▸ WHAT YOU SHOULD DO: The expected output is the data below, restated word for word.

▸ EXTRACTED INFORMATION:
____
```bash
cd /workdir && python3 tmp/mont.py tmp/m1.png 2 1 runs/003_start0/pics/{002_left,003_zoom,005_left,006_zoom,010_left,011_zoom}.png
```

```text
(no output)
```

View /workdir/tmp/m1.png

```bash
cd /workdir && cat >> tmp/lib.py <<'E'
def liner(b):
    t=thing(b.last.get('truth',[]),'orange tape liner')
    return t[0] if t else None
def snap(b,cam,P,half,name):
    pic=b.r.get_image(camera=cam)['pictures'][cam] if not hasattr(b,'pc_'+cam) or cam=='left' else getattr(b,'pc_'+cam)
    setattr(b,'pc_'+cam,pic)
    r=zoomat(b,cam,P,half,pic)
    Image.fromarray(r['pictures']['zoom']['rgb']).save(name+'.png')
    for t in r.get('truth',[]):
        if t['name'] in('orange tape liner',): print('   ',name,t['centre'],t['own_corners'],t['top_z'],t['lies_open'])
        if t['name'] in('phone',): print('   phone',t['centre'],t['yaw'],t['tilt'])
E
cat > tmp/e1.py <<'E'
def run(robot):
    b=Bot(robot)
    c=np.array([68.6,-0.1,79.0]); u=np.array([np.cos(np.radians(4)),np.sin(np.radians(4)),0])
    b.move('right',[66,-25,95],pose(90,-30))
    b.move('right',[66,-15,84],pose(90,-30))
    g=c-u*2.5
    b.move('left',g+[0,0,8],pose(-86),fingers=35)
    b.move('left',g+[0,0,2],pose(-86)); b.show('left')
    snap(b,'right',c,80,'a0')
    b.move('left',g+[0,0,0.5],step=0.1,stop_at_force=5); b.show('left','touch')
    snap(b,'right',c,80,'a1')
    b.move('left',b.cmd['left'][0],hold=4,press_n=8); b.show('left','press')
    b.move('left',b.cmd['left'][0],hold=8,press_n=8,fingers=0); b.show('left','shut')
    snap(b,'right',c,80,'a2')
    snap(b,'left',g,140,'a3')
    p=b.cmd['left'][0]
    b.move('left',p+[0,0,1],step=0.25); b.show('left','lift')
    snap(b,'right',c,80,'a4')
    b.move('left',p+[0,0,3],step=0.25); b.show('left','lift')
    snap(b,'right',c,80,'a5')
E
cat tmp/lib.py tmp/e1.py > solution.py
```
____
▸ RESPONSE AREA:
```bash
cd /workdir && python3 tmp/mont.py tmp/m1.png 2 1 runs/003_start0/pics/{002_left,003_zoom,005_left,006_zoom,010_left,011_zoom}.png
```

```text
(no output)
```

View /workdir/tmp/m1.png

```bash
cd /workdir && cat >> tmp/lib.py <<'E'
def liner(b):
    t=thing(b.last.get('truth',[]),'orange tape liner')
    return t[0] if t else None
def snap(b,cam,P,half,name):
    pic=b.r.get_image(camera=cam)['pictures'][cam] if not hasattr(b,'pc_'+cam) or cam=='left' else getattr(b,'pc_'+cam)
    setattr(b,'pc_'+cam,pic)
    r=zoomat(b,cam,P,half,pic)
    Image.fromarray(r['pictures']['zoom']['rgb']).save(name+'.png')
    for t in r.get('truth',[]):
        if t['name'] in('orange tape liner',): print('   ',name,t['centre'],t['own_corners'],t['top_z'],t['lies_open'])
        if t['name'] in('phone',): print('   phone',t['centre'],t['yaw'],t['tilt'])
E
cat > tmp/e1.py <<'E'
def run(robot):
    b=Bot(robot)
    c=np.array([68.6,-0.1,79.0]); u=np.array([np.cos(np.radians(4)),np.sin(np.radians(4)),0])
    b.move('right',[66,-25,95],pose(90,-30))
    b.move('right',[66,-15,84],pose(90,-30))
    g=c-u*2.5
    b.move('left',g+[0,0,8],pose(-86),fingers=35)
    b.move('left',g+[0,0,2],pose(-86)); b.show('left')
    snap(b,'right',c,80,'a0')
    b.move('left',g+[0,0,0.5],step=0.1,stop_at_force=5); b.show('left','touch')
    snap(b,'right',c,80,'a1')
    b.move('left',b.cmd['left'][0],hold=4,press_n=8); b.show('left','press')
    b.move('left',b.cmd['left'][0],hold=8,press_n=8,fingers=0); b.show('left','shut')
    snap(b,'right',c,80,'a2')
    snap(b,'left',g,140,'a3')
    p=b.cmd['left'][0]
    b.move('left',p+[0,0,1],step=0.25); b.show('left','lift')
    snap(b,'right',c,80,'a4')
    b.move('left',p+[0,0,3],step=0.25); b.show('left','lift')
    snap(b,'right',c,80,'a5')
E
cat tmp/lib.py tmp/e1.py > solution.py
```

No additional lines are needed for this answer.